By estimating parameters on a small calibration set, the method aligns with the evaluation metric while leveraging a well-behaved probabilistic fit. Results show the approach considerably outperforms existing self-consistency methods, turning noisy model judgments into more reliable ratings. Notably, the new method matches or exceeds the performance of individual human raters when evaluated against human-consensus gold standards. In machine translation, the team adopted a consensus-based meta-evaluation to create higher-fidelity ground truths, revealing scenarios where LLM judges approach “super-human” evaluation quality. The breakthrough demonstrates that a principled aggregation approach is critical for effectively utilizing inference-time compute and achieving reliable evaluations with LLMs.

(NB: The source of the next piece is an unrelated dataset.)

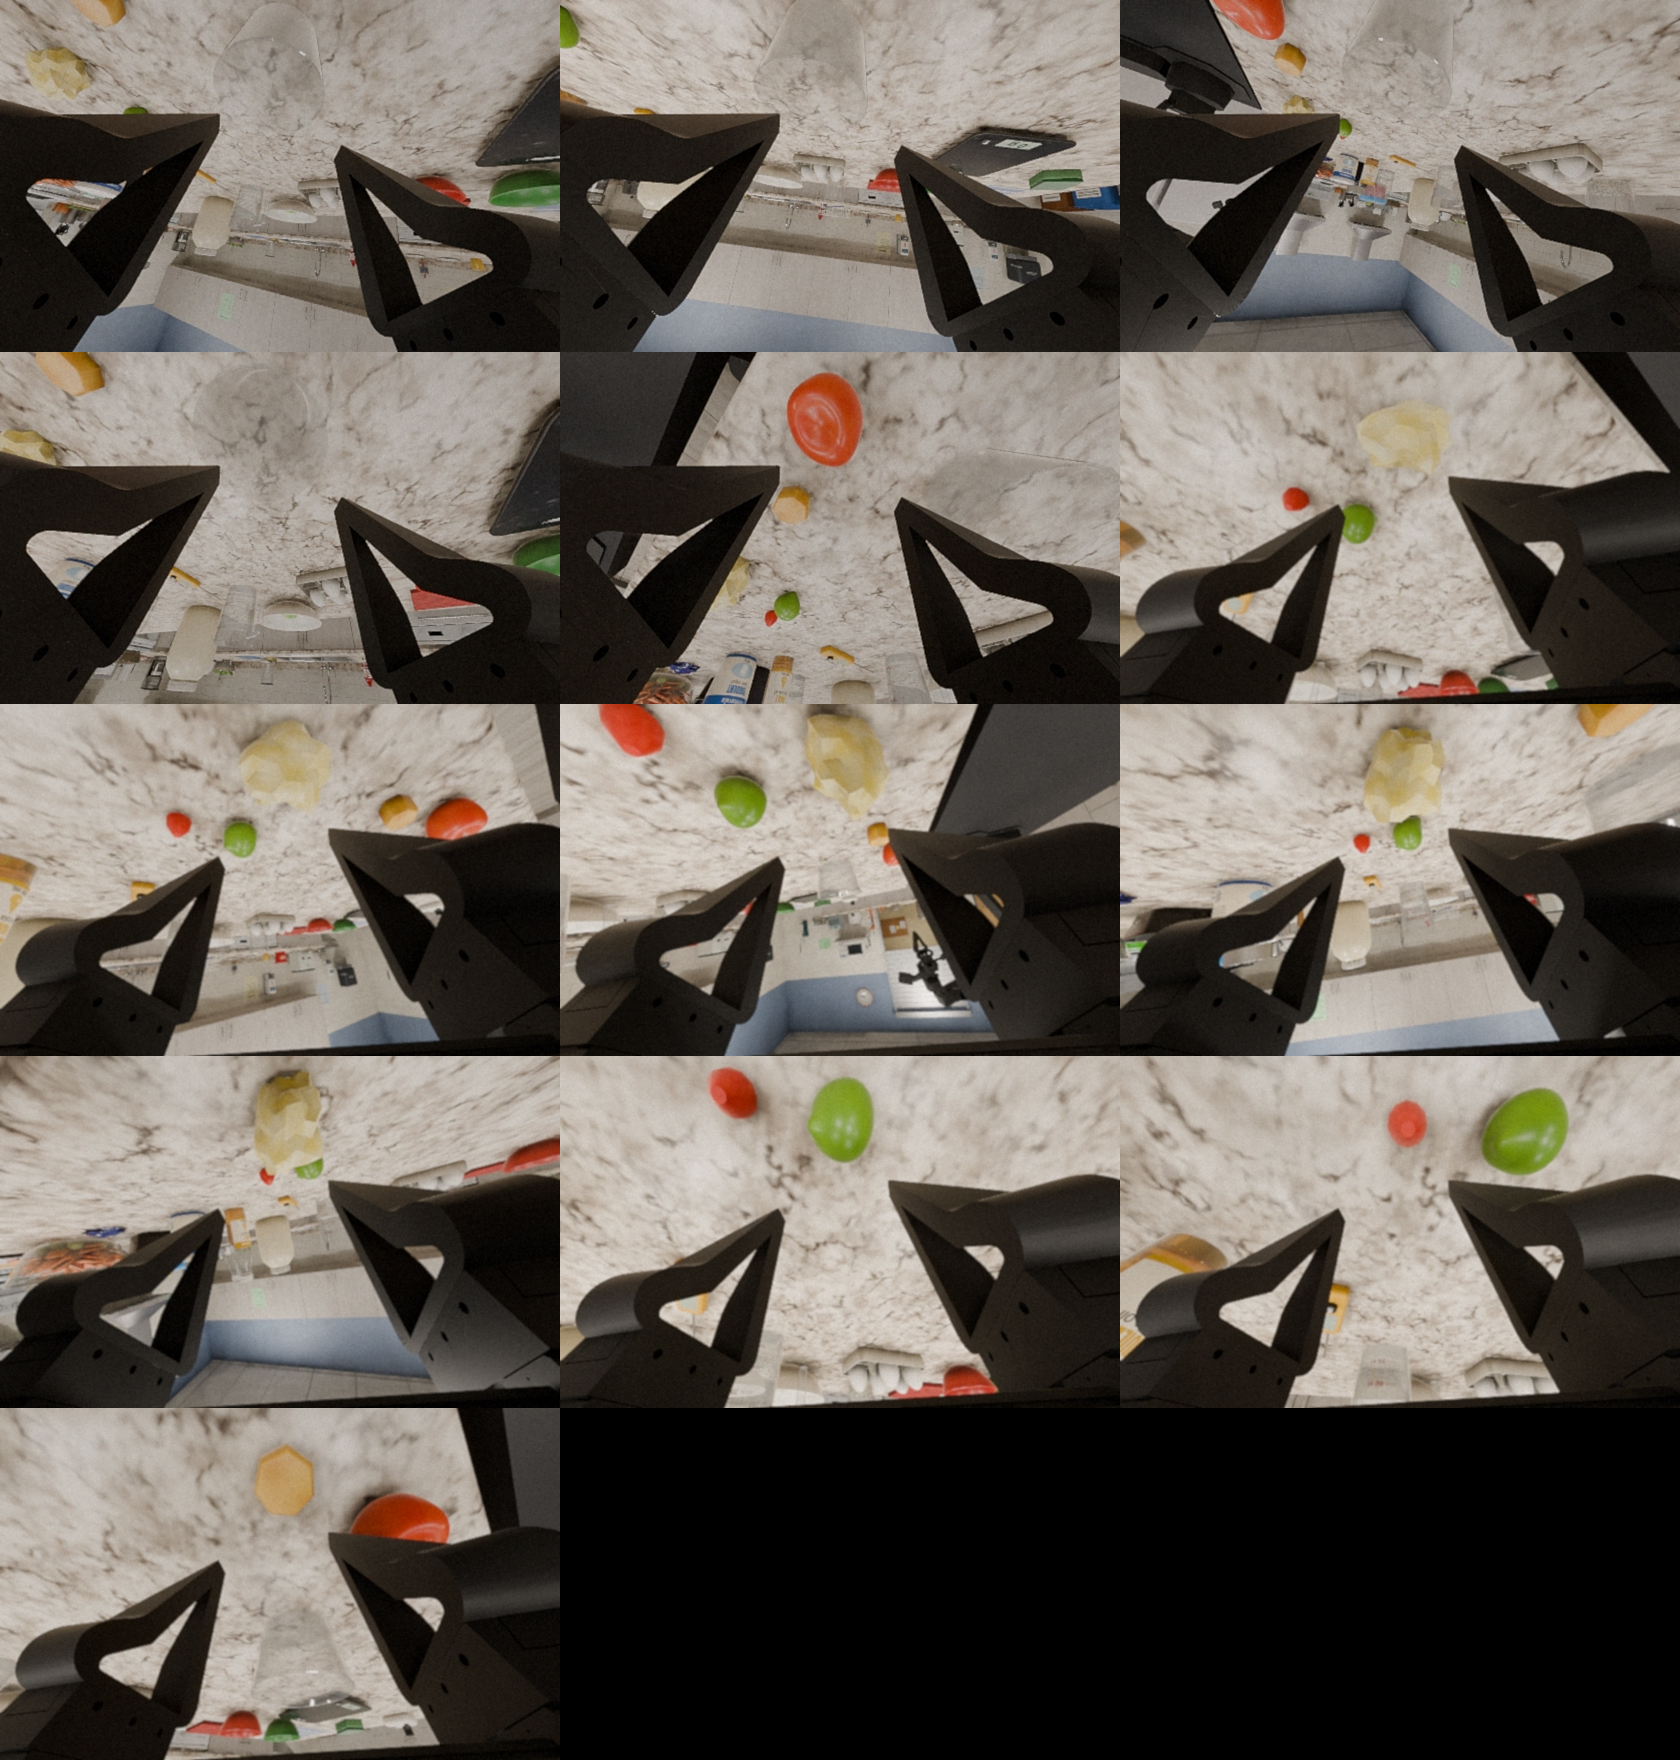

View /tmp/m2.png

Language Models as Reliable Preference Judges

This research demonstrates that large language models can serve as reliable judges for pairwise preferences, provided that inference-time compute is carefully allocated and aggregation methods are distribution-aware. The team developed a novel approach that combines information about both the strength and decisiveness of judgements, using a Bradley-Terry-Davidson formulation to improve accuracy and reduce errors when compared to standard aggregation techniques. Results consistently show that this method achieves higher accuracy and matches or exceeds the performance of individual human raters when evaluated against human-consensus meta-labels. The study also investigated the impact of calibration set size, finding that performance plateaus after approximately 60 to 80 examples, suggesting an efficient range for training these judgement systems. Furthermore, the researchers identified distinct calibration regimes based on the interplay between the language model’s voting patterns and the ground truth, revealing that some tasks transfer more readily to others. While the current work focuses on tasks with clear preferences, the team acknowledges that generalizing this framework to broader ordinal and multi-class outcomes presents a promising direction for future research, and they plan to investigate methods for predicting task transferability and quantifying robustness under distribution shifts.